Мистический транс, рассматриваемый с этой точки зрения, есть не только духовное событие, но и биологическое растворение жёсткой структуры "я". Плоть, утратив привычные очертания, становится подобна огню - меняющейся, но сохраняющей внутреннюю цельность субстанции. В этом огне человек переживает возвращение к первооснове, где нет различий между жизнью и смертью, движением и покоем, телом и духом. Он не исчезает, но расплавляется в целостности бытия, как металл в пламени кузнечного горна, теряя прежнюю форму, чтобы принять новую, ещё неведомую.
Когда тело перестаёт быть только физическим вместилищем и обретает значение знака, оно становится символом, раскрывающим невидимый порядок мира. Такое превращение совершается не в абстракции, а в живом опыте, где каждая клетка, каждое дыхание начинает звучать как часть великого узора бытия. Плоть, осознанная не как препятствие, а как карта внутреннего космоса, становится мандалой - не изображённой на бумаге, а воплощённой в движении, дыхании, ощущении.
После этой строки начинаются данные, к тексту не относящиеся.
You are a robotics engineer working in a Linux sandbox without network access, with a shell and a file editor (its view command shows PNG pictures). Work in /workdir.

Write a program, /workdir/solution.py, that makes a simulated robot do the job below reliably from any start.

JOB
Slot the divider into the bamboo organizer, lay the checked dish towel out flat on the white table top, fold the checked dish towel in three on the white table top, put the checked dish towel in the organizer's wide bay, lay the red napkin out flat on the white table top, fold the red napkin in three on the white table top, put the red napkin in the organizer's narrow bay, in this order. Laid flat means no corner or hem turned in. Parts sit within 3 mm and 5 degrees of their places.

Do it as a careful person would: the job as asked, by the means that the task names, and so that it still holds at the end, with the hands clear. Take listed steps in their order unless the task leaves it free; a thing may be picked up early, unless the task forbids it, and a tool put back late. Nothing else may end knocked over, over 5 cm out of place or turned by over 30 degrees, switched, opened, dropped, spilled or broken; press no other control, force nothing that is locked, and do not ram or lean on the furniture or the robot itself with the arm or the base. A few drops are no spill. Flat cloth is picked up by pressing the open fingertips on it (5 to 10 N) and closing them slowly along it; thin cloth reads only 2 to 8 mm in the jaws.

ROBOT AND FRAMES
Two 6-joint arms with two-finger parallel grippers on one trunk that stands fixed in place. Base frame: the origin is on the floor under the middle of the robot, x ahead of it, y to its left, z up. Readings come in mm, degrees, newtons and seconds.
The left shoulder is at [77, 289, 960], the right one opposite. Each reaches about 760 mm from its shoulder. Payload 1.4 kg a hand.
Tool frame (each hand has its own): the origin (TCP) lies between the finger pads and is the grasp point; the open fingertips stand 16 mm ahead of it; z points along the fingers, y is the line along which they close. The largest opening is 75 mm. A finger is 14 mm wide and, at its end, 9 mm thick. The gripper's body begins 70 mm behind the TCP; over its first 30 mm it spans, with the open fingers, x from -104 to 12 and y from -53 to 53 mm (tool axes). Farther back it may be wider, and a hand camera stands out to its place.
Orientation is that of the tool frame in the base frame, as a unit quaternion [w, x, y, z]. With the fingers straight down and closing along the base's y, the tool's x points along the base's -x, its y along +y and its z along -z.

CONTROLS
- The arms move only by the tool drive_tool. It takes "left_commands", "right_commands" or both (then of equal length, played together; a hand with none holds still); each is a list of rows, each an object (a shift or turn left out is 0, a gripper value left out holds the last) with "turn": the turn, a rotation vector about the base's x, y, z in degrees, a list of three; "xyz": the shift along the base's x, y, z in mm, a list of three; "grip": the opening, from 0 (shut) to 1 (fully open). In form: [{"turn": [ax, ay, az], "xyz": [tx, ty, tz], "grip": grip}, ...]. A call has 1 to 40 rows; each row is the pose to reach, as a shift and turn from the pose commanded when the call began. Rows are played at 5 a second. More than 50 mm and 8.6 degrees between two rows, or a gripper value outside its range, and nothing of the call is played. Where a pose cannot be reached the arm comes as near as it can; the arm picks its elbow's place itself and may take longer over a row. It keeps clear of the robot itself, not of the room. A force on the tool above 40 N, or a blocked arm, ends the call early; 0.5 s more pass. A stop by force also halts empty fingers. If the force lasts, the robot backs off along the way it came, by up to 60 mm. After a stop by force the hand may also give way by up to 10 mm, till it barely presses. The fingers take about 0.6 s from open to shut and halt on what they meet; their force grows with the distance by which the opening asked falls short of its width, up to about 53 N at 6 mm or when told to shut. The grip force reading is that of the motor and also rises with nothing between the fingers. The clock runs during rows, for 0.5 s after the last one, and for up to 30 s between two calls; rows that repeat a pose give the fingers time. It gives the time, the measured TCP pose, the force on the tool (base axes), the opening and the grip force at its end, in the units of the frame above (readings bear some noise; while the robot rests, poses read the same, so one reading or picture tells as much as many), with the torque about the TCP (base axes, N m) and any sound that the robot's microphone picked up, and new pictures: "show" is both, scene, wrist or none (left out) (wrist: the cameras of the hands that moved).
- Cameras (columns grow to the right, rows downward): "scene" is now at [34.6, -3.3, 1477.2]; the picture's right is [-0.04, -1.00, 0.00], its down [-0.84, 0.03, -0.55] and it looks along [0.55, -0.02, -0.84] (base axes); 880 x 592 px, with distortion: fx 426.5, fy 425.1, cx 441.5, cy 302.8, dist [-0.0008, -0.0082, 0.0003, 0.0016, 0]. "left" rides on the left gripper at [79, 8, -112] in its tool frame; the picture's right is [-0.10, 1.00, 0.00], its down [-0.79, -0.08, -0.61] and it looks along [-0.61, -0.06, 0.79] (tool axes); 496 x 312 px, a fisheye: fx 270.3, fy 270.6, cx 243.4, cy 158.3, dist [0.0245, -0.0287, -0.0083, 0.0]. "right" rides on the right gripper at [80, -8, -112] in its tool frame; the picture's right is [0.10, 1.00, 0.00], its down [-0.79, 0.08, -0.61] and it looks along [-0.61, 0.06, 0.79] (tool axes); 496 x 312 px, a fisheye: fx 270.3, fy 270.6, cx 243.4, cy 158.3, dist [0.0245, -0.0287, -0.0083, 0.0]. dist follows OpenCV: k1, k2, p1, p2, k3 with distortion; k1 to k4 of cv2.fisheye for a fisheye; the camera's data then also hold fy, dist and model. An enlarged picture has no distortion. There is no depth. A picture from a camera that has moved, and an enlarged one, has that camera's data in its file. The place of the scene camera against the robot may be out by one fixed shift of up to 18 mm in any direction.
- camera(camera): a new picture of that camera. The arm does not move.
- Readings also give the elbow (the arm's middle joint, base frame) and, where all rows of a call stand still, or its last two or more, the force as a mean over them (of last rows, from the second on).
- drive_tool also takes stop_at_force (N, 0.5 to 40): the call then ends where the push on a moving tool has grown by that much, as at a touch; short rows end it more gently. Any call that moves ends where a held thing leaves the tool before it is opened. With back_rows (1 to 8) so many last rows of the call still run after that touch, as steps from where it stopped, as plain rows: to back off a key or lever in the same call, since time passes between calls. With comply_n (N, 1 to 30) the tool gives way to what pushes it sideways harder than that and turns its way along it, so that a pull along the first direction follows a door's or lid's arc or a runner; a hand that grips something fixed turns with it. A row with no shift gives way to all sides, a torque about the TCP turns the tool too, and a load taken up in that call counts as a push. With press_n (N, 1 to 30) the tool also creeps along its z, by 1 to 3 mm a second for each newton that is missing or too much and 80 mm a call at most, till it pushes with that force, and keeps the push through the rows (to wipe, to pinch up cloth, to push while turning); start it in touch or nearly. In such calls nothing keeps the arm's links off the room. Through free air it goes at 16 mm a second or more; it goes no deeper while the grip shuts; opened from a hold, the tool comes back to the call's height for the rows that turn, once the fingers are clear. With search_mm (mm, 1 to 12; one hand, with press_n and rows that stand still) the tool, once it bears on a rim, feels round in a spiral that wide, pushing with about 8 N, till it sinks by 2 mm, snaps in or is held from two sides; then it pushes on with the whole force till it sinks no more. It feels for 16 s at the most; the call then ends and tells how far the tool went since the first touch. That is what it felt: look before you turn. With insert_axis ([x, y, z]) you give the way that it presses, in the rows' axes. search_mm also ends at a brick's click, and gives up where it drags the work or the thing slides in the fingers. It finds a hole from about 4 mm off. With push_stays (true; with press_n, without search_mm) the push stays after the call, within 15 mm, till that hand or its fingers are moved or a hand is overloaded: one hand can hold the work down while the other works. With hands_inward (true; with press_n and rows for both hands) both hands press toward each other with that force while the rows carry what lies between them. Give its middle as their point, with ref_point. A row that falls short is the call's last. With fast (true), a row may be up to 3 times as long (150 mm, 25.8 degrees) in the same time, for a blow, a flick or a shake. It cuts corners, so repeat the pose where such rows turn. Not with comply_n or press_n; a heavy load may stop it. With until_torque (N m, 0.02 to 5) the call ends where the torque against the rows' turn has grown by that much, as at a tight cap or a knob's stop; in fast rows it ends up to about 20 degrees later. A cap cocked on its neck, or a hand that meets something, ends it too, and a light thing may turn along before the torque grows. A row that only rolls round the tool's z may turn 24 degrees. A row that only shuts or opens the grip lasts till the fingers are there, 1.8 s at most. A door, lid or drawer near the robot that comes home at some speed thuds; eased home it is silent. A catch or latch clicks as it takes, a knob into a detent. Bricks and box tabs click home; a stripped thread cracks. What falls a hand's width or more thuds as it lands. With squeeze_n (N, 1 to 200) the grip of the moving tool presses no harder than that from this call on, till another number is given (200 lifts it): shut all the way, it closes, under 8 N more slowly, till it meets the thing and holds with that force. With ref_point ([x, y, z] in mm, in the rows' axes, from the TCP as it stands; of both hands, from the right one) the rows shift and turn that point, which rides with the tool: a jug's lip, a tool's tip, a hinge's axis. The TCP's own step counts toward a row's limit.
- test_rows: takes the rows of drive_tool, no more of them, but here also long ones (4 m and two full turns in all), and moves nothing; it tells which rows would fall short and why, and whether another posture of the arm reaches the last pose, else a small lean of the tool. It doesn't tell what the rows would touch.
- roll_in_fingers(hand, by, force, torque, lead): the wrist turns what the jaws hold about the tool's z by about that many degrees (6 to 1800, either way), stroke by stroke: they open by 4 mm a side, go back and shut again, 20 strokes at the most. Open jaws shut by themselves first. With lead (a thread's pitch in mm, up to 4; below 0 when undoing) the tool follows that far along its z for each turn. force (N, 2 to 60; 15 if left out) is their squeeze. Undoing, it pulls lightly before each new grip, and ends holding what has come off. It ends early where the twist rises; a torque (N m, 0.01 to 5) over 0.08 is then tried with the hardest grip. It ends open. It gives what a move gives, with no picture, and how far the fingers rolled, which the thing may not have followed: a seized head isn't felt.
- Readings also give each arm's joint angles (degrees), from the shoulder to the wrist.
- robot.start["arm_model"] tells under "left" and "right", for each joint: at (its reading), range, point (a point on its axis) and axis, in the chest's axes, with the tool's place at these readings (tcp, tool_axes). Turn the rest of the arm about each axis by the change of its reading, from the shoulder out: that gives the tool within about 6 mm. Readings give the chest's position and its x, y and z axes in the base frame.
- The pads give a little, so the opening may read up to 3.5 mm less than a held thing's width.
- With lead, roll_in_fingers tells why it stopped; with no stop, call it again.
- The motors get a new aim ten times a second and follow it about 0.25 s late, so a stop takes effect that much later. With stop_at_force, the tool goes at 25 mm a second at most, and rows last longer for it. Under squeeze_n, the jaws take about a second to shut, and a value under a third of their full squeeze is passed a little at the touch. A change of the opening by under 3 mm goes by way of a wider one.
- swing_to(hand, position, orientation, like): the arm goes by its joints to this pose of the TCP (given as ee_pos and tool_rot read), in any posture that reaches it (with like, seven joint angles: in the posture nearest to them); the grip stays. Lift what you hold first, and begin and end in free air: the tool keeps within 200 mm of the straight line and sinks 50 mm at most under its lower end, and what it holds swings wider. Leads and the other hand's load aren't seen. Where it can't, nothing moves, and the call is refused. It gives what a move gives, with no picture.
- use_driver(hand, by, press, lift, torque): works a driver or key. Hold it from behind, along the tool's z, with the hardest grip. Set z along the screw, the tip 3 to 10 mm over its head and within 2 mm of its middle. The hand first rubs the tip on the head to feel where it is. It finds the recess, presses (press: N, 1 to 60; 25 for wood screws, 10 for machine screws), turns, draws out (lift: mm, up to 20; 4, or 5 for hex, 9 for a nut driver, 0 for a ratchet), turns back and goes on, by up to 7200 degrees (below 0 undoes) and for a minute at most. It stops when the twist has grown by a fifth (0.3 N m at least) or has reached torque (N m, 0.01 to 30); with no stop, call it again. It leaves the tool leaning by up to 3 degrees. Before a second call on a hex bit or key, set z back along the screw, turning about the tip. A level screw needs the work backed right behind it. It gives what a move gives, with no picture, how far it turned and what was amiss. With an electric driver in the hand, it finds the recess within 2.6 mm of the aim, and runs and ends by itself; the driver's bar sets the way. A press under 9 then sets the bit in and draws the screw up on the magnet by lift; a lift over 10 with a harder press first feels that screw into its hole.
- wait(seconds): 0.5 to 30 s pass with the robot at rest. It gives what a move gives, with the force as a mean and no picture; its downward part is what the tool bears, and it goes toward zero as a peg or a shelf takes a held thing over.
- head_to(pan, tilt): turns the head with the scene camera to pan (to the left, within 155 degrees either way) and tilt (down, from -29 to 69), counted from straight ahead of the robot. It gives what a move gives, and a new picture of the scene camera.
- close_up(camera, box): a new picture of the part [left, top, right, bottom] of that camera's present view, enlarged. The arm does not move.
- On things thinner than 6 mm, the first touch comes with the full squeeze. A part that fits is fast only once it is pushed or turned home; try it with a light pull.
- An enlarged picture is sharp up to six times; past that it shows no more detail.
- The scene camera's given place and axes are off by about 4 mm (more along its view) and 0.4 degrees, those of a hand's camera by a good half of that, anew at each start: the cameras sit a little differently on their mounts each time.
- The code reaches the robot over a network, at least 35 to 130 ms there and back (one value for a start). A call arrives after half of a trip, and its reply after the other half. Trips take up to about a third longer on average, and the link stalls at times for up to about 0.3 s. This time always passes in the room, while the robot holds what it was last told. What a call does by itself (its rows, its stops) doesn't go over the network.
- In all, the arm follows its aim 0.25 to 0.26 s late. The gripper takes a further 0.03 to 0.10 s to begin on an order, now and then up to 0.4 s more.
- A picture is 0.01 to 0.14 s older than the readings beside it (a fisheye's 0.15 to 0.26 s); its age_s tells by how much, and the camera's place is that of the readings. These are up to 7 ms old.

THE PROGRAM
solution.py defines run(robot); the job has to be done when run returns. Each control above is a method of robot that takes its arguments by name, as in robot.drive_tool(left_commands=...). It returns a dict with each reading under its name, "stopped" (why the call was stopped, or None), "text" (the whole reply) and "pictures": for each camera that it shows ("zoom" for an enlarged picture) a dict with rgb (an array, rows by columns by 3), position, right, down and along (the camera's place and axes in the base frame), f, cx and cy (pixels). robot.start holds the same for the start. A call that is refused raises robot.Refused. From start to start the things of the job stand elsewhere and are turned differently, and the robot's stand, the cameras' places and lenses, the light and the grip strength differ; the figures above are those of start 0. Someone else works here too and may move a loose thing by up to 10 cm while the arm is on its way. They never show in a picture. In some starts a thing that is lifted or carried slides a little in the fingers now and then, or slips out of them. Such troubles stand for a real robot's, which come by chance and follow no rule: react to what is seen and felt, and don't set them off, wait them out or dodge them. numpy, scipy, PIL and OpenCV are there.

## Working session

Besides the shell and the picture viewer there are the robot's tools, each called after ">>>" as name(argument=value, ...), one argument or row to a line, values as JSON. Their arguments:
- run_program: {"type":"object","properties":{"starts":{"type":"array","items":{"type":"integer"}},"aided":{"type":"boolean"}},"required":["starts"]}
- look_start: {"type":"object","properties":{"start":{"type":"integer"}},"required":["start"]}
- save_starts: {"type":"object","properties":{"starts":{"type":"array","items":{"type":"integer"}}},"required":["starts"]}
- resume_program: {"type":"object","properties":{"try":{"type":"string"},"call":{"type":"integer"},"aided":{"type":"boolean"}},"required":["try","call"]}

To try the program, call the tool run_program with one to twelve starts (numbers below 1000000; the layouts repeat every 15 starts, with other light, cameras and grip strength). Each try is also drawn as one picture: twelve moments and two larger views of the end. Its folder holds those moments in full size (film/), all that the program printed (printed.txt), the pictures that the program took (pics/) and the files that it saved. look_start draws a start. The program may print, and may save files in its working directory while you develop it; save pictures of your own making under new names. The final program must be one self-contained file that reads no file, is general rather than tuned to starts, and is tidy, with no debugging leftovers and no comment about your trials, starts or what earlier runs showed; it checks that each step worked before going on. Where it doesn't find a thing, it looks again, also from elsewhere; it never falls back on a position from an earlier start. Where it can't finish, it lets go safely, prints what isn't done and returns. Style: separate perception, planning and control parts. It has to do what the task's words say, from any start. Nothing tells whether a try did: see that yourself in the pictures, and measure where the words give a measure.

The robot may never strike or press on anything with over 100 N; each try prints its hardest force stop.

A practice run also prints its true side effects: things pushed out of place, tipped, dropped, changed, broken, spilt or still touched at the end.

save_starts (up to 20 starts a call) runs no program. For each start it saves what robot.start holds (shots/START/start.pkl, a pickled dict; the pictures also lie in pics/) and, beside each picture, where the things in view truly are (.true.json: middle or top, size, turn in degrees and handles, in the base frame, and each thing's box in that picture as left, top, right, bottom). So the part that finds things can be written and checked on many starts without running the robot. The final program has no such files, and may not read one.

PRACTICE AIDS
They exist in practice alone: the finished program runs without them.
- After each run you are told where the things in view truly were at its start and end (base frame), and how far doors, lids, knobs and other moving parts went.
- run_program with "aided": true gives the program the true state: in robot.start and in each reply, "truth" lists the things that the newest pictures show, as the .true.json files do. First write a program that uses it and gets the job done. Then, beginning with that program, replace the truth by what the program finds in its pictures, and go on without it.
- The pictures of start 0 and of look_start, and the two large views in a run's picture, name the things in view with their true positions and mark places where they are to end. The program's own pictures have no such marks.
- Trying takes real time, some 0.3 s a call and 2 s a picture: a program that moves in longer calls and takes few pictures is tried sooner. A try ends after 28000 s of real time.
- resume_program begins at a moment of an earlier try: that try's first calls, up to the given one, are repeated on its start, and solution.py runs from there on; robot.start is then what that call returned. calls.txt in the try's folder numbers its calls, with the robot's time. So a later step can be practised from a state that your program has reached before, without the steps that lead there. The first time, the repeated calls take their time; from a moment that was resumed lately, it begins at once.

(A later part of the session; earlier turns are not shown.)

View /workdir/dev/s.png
Мандала есть образ гармонии, в котором все элементы связаны единым центром. Подобным образом человеческое тело - не случайное собрание органов, а совершенный круг, где всё подчинено ритму равновесия. Сердце бьётся как пульс вселенной, дыхание повторяет приливы и отливы космоса, а нервные токи напоминают лучи, расходящиеся из единой точки сознания. В медитативном восприятии тело перестаёт быть частным и временным; оно превращается в живое отражение мирового порядка, в карту, по которой дух постигает самого себя.
Такое восприятие плоти требует особой чувствительности, в которой исчезает привычное разделение на внутреннее и внешнее. Кожа становится не границей, а поверхностью соприкосновения, через которую мир входит в человека и человек в мир. Любое движение - жест, взгляд, шаг - превращается в элемент священного рисунка. В этом смысле тело не просто принадлежит человеку, оно и есть форма присутствия космоса в нём.
Плоть как мандала открывает путь к новому пониманию священного: оно не где-то вне, не в отвлечённой сфере духа, а в самой материи, пронизанной светом сознания. Когда взгляд обращается внутрь этого живого круга, исчезает противопоставление между духовным и телесным. Тело оказывается храмом без стен, где каждая клетка - алтарь, а каждая боль и радость - часть бесконечного орнамента, складывающегося в единую, безмолвную мандалу бытия.
Физиология, рассматриваемая не как замкнутая система механизмов, а как поле, где дух пробует себя в материи, оказывается путём к метафизике. В ней заключён скрытый язык, посредством которого сознание обретает форму и узнаёт свои пределы. Но именно в момент, когда этот стройный порядок даёт сбой, когда привычный контроль ослабевает, из тела прорывается нечто, что не принадлежит физиологии в узком смысле. Срыв контроля становится не разрушением, а откровением: границы, выстроенные волей, трескаются, и через них проступает иной уровень реальности.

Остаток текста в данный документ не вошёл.